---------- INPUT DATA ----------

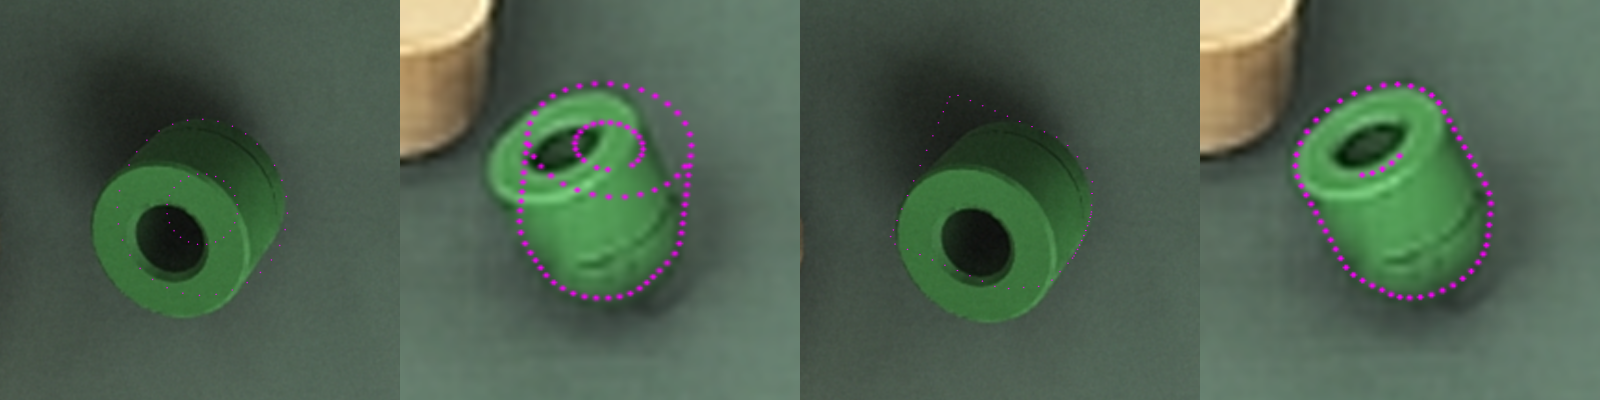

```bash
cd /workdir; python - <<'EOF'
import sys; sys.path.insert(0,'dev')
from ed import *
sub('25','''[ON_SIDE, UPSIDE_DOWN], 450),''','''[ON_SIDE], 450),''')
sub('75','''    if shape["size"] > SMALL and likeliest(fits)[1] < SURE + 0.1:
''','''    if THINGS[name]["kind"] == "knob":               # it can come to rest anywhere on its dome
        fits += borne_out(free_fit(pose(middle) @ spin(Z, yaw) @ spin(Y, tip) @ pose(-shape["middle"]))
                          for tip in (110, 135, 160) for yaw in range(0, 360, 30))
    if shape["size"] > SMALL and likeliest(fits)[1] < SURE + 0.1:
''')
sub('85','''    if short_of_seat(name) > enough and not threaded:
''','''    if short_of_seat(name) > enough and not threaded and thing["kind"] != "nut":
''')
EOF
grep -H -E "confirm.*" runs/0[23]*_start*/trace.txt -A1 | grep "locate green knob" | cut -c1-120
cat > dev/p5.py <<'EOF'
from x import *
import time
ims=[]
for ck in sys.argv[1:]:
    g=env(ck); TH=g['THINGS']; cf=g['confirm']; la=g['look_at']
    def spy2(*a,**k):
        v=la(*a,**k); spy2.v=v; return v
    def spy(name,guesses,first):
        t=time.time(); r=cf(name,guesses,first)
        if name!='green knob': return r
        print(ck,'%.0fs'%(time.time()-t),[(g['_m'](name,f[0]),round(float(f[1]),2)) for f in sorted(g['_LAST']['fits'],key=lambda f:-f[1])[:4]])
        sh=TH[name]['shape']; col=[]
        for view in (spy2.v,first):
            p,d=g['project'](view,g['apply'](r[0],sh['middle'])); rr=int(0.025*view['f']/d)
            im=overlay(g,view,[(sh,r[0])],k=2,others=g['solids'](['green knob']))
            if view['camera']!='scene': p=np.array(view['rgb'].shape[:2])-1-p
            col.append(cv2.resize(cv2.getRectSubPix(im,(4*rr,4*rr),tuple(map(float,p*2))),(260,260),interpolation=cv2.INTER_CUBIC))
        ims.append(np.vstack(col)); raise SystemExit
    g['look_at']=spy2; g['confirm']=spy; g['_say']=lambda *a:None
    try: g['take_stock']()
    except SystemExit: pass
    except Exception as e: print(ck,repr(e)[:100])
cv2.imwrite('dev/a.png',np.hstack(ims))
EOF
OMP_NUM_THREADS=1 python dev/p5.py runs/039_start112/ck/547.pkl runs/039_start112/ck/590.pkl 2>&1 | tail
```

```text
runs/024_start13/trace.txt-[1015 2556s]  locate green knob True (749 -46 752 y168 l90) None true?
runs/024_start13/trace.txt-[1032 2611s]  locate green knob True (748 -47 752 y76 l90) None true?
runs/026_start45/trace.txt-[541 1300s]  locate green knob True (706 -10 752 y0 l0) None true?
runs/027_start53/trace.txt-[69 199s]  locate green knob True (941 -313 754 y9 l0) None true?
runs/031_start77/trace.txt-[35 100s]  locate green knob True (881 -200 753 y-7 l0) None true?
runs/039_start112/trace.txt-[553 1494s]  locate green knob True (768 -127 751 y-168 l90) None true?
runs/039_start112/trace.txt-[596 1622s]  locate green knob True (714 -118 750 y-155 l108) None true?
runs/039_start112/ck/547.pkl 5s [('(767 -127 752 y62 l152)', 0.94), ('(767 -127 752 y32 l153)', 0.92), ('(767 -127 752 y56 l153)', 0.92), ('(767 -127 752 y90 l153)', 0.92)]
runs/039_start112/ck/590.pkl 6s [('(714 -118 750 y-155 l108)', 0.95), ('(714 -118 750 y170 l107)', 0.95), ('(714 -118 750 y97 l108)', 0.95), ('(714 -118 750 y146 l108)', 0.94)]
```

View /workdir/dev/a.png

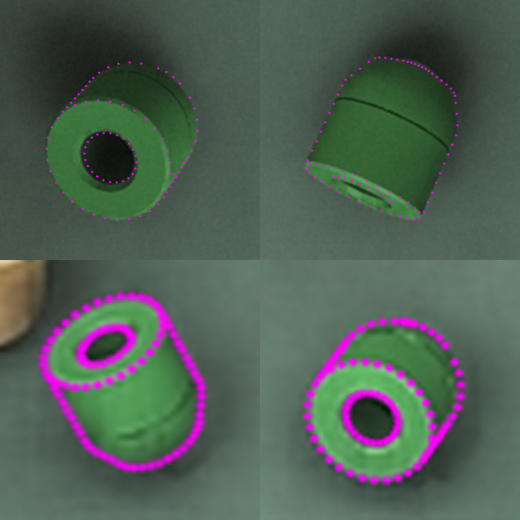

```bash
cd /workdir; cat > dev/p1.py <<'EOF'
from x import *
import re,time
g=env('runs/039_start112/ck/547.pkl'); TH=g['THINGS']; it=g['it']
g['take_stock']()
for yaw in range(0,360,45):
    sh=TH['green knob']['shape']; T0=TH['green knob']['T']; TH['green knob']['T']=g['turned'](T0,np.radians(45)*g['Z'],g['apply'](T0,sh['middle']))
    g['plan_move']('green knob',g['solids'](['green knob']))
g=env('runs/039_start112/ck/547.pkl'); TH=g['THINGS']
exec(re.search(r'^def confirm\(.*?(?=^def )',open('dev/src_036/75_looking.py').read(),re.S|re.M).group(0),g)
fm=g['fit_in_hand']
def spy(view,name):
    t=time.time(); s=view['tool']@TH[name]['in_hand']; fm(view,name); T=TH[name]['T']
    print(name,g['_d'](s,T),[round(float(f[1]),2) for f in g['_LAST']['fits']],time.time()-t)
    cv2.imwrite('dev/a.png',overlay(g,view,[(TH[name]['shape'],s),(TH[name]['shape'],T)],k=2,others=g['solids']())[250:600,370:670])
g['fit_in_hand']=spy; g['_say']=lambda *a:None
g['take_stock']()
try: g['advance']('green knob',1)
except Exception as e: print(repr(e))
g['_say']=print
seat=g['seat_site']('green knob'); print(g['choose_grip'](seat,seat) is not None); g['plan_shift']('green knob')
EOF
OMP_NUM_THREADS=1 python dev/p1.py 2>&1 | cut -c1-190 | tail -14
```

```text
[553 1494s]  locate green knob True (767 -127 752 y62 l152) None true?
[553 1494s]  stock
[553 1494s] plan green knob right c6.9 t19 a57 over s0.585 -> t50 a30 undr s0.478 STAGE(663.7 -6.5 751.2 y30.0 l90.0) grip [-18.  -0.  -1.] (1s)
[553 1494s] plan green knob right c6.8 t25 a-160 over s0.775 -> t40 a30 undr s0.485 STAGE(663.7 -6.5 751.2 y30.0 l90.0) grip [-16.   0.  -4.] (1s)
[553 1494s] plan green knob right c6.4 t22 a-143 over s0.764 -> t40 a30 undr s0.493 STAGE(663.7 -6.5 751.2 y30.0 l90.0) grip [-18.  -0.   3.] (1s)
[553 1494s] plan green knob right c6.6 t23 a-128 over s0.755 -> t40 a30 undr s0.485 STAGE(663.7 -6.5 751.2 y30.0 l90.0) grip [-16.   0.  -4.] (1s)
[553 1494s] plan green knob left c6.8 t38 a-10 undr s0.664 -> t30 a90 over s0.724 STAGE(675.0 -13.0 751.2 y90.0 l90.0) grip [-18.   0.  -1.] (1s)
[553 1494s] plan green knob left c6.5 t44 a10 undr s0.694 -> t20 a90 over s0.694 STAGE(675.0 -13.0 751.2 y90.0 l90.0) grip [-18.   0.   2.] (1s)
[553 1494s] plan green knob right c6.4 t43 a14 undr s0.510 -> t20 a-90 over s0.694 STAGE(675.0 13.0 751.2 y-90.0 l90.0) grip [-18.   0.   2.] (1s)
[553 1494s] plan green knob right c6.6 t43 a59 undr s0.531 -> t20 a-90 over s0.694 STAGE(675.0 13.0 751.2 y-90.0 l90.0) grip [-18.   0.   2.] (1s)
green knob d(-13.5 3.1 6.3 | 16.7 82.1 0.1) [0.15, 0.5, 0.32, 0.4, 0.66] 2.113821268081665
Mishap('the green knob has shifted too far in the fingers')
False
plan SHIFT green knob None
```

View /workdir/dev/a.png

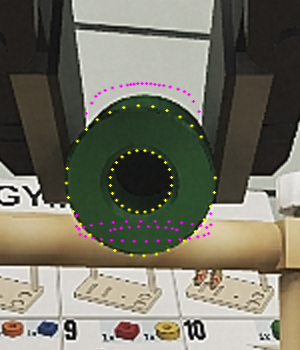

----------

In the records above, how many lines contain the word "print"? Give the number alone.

6